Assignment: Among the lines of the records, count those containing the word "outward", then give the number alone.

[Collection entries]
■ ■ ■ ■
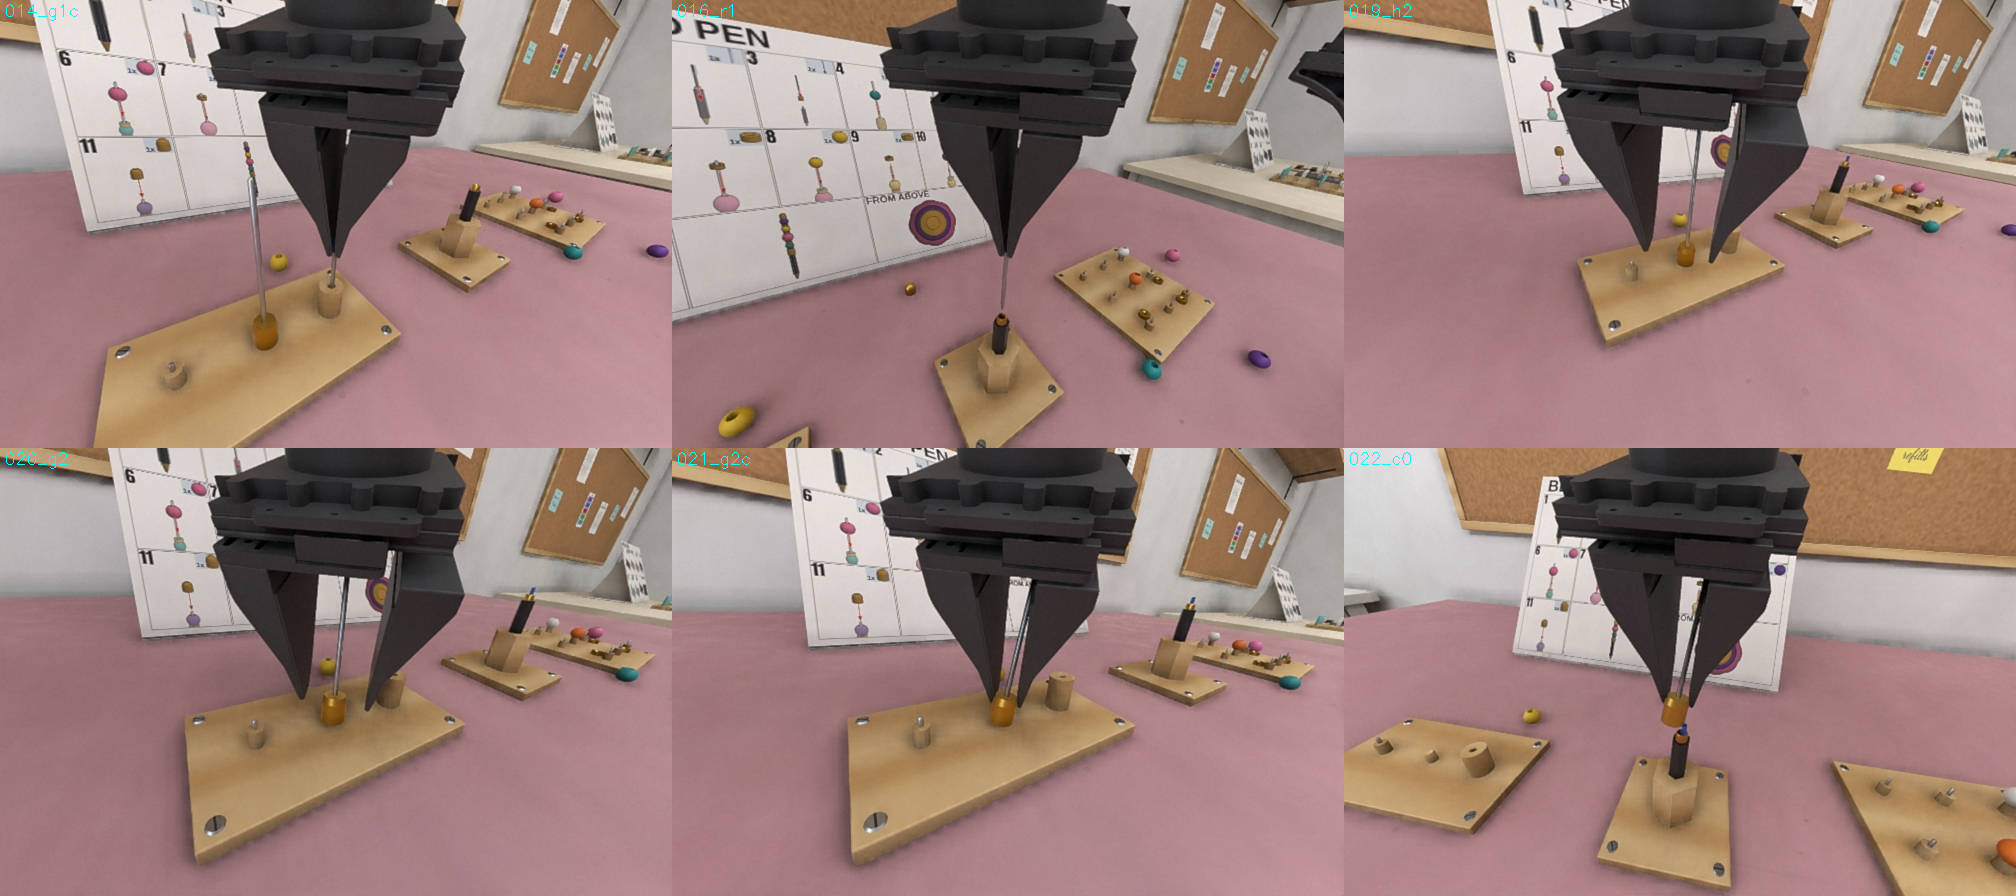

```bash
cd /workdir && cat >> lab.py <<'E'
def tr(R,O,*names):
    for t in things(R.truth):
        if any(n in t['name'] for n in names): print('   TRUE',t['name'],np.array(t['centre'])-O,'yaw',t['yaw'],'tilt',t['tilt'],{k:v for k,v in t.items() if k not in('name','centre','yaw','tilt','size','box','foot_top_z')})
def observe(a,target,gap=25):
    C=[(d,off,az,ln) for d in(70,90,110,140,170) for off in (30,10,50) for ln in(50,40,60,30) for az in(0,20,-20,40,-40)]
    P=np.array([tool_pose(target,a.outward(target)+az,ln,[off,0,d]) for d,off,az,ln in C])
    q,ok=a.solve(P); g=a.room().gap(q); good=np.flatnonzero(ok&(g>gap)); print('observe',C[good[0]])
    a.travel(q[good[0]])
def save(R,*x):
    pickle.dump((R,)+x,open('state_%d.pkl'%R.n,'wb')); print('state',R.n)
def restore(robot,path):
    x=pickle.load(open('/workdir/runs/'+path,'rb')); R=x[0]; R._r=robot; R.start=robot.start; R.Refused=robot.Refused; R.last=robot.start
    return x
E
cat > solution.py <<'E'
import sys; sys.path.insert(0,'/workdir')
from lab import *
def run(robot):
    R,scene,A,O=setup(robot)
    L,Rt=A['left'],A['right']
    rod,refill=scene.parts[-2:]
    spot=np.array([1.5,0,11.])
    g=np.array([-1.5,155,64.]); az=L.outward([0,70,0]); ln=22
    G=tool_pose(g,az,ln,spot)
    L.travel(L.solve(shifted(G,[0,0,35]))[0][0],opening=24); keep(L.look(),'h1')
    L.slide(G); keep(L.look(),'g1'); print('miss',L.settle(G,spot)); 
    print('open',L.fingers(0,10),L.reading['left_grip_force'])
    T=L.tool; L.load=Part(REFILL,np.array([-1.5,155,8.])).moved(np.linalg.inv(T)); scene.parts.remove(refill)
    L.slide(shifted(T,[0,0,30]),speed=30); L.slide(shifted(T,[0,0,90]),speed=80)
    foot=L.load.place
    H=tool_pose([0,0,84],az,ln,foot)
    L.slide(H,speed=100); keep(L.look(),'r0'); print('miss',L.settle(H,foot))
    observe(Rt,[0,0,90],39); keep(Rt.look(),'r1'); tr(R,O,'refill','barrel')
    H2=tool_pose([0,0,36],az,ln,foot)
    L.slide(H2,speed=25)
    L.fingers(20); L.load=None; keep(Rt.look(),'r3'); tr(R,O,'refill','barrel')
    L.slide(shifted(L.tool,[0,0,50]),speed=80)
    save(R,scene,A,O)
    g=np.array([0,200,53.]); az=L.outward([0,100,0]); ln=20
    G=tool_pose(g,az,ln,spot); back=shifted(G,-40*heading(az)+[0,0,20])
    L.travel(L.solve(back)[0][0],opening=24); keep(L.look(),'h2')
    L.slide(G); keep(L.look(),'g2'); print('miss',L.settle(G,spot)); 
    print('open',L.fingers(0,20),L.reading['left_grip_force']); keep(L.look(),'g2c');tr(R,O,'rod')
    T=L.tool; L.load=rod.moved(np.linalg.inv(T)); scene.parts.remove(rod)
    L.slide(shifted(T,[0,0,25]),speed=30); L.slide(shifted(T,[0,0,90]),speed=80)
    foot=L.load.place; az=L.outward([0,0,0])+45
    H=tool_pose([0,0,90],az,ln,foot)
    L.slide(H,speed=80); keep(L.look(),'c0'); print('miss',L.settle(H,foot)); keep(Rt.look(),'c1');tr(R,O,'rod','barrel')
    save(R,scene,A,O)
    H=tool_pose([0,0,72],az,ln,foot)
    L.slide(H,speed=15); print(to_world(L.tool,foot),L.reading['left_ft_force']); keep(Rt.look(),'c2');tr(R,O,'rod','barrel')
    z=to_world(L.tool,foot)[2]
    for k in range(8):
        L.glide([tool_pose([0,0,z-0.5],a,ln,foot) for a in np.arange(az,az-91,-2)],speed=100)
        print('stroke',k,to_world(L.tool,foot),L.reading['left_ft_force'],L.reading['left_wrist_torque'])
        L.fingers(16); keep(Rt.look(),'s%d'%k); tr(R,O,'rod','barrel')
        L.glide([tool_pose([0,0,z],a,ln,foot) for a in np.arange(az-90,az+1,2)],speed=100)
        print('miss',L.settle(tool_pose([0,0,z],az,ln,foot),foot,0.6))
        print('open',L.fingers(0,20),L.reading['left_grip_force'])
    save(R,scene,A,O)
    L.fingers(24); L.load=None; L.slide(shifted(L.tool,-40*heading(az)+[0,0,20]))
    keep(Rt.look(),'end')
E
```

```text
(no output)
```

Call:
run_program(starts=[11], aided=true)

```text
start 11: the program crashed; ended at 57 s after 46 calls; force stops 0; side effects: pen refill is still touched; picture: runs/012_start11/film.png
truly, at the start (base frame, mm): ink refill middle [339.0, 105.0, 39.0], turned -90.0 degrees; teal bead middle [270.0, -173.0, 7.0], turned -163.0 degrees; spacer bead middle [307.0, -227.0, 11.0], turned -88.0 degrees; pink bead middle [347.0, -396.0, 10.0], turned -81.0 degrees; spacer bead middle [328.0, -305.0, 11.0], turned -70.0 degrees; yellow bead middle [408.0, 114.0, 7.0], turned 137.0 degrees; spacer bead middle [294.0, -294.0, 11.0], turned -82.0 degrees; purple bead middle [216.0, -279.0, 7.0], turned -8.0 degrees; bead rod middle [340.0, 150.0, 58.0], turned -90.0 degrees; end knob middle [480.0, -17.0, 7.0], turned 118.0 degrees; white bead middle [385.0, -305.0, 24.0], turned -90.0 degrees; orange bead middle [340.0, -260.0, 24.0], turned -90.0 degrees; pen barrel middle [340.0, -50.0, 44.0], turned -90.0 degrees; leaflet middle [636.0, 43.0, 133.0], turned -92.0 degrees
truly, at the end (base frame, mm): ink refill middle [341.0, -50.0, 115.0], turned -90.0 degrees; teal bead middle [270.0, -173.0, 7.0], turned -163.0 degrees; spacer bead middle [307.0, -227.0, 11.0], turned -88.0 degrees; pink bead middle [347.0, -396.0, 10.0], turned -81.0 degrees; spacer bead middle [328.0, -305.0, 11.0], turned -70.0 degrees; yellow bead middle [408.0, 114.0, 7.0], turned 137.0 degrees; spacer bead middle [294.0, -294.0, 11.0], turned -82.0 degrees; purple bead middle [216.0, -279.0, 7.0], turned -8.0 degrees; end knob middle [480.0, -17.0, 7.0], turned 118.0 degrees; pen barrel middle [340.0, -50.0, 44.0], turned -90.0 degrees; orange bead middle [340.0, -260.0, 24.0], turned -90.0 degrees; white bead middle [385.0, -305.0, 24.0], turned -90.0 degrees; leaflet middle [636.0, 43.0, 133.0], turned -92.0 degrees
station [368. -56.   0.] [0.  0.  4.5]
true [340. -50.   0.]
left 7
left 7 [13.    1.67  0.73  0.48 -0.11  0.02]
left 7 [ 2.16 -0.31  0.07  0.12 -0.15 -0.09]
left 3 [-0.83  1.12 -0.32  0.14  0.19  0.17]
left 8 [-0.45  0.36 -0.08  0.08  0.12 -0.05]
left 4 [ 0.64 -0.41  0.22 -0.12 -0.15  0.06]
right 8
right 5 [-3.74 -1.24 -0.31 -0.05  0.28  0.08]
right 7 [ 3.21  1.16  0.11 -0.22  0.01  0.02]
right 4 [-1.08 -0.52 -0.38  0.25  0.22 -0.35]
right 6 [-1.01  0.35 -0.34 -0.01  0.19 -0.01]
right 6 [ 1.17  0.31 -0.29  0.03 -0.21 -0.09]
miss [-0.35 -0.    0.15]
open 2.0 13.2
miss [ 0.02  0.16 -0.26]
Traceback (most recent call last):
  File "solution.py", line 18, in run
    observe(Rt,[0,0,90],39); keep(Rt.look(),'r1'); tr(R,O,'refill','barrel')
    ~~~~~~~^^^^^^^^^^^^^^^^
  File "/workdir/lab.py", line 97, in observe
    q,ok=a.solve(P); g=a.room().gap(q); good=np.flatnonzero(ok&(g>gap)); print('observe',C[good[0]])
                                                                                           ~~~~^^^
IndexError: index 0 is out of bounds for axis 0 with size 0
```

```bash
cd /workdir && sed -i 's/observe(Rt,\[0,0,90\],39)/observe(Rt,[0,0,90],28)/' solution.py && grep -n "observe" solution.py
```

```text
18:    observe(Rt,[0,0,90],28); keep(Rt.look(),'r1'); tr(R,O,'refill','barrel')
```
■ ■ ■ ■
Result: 4